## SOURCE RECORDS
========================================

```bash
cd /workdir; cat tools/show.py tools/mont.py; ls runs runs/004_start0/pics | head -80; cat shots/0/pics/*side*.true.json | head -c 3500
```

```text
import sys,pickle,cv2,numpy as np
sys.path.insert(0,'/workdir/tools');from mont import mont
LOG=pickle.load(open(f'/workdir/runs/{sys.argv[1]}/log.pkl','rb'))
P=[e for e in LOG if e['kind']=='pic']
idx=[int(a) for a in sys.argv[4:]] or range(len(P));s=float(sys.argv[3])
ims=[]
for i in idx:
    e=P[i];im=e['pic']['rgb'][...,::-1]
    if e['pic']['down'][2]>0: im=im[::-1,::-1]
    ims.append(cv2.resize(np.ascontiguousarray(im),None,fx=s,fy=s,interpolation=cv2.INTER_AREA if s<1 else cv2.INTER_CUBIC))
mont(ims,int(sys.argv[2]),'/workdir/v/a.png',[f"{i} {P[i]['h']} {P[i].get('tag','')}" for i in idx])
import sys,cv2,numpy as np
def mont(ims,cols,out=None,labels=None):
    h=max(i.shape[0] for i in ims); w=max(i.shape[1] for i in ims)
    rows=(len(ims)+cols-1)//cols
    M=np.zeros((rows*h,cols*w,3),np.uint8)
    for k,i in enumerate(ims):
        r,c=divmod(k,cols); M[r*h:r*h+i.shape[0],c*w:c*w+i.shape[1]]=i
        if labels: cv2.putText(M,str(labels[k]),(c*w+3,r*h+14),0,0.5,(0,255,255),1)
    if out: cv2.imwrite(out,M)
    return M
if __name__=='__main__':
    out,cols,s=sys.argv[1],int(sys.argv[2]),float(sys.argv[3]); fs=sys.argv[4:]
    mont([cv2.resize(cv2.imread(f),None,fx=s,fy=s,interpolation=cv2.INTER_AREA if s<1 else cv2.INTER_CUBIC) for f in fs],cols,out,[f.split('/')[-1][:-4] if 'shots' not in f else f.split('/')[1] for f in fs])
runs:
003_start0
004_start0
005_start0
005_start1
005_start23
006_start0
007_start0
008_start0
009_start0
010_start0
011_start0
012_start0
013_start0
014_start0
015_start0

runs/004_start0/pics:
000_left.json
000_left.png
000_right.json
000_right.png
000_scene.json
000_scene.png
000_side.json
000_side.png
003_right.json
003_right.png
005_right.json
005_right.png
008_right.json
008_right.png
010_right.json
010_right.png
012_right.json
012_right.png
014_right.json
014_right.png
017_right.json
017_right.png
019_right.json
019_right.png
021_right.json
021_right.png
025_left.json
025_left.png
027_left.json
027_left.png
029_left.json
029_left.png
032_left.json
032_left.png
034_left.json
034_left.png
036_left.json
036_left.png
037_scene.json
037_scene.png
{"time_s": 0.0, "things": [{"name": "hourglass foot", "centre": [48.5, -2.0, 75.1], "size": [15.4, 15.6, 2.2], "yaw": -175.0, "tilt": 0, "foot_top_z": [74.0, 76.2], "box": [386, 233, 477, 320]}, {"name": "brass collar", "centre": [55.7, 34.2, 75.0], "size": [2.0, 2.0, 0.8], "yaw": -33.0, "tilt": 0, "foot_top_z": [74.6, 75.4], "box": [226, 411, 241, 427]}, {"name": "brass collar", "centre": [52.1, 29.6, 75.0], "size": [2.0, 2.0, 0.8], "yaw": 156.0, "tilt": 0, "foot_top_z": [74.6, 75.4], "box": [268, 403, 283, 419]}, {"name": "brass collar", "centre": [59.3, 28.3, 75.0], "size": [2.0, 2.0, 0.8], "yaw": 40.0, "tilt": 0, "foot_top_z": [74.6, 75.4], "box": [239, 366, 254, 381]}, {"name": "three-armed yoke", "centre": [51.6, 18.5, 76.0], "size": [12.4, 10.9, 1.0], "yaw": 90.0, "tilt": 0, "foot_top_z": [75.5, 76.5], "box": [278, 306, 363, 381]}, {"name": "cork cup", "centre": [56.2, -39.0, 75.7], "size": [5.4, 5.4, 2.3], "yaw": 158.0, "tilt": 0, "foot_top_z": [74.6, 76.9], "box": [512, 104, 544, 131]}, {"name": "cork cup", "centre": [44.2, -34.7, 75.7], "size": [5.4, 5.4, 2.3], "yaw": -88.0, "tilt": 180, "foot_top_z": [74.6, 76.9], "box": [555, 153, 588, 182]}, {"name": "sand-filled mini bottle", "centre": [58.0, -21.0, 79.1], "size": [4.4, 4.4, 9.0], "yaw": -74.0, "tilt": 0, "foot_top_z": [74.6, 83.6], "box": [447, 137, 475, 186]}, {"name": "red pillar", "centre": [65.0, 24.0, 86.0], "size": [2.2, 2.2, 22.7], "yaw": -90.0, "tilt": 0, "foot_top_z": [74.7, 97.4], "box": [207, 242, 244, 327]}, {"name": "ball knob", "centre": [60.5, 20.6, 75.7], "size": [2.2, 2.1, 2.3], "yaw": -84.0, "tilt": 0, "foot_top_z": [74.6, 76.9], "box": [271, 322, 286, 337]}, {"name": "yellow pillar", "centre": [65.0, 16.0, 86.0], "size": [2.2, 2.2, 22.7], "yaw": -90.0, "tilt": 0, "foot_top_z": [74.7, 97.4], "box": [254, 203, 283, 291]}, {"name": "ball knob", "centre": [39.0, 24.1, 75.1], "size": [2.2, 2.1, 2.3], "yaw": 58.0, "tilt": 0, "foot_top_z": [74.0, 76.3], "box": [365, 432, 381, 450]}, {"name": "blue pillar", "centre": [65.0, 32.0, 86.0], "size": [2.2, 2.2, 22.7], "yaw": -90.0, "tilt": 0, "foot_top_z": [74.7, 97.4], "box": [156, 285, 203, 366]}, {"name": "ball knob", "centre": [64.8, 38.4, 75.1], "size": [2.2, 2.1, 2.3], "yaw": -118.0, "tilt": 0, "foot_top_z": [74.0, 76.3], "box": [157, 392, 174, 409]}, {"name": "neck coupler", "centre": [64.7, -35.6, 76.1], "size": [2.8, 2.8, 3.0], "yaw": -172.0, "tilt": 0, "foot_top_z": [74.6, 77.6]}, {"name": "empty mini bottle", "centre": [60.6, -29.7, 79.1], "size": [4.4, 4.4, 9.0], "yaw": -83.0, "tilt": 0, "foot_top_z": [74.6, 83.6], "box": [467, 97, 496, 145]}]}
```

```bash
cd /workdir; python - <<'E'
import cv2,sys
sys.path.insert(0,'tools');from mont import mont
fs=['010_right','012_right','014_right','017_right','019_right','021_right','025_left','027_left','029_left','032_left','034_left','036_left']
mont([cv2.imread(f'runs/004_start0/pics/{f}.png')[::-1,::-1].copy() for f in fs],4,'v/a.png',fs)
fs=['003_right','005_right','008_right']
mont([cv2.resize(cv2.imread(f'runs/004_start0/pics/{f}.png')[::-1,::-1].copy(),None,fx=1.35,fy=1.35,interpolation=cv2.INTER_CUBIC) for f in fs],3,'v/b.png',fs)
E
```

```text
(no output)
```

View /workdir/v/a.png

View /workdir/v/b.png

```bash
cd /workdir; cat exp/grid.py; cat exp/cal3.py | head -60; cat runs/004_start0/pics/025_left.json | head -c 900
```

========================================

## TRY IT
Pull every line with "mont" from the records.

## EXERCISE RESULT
cd /workdir; cat tools/show.py tools/mont.py; ls runs runs/004_start0/pics | head -80; cat shots/0/pics/*side*.true.json | head -c 3500
sys.path.insert(0,'/workdir/tools');from mont import mont
mont(ims,int(sys.argv[2]),'/workdir/v/a.png',[f"{i} {P[i]['h']} {P[i].get('tag','')}" for i in idx])
def mont(ims,cols,out=None,labels=None):
    mont([cv2.resize(cv2.imread(f),None,fx=s,fy=s,interpolation=cv2.INTER_AREA if s<1 else cv2.INTER_CUBIC) for f in fs],cols,out,[f.split('/')[-1][:-4] if 'shots' not in f else f.split('/')[1] for f in fs])
sys.path.insert(0,'tools');from mont import mont
mont([cv2.imread(f'runs/004_start0/pics/{f}.png')[::-1,::-1].copy() for f in fs],4,'v/a.png',fs)
mont([cv2.resize(cv2.imread(f'runs/004_start0/pics/{f}.png')[::-1,::-1].copy(),None,fx=1.35,fy=1.35,interpolation=cv2.INTER_CUBIC) for f in fs],3,'v/b.png',fs)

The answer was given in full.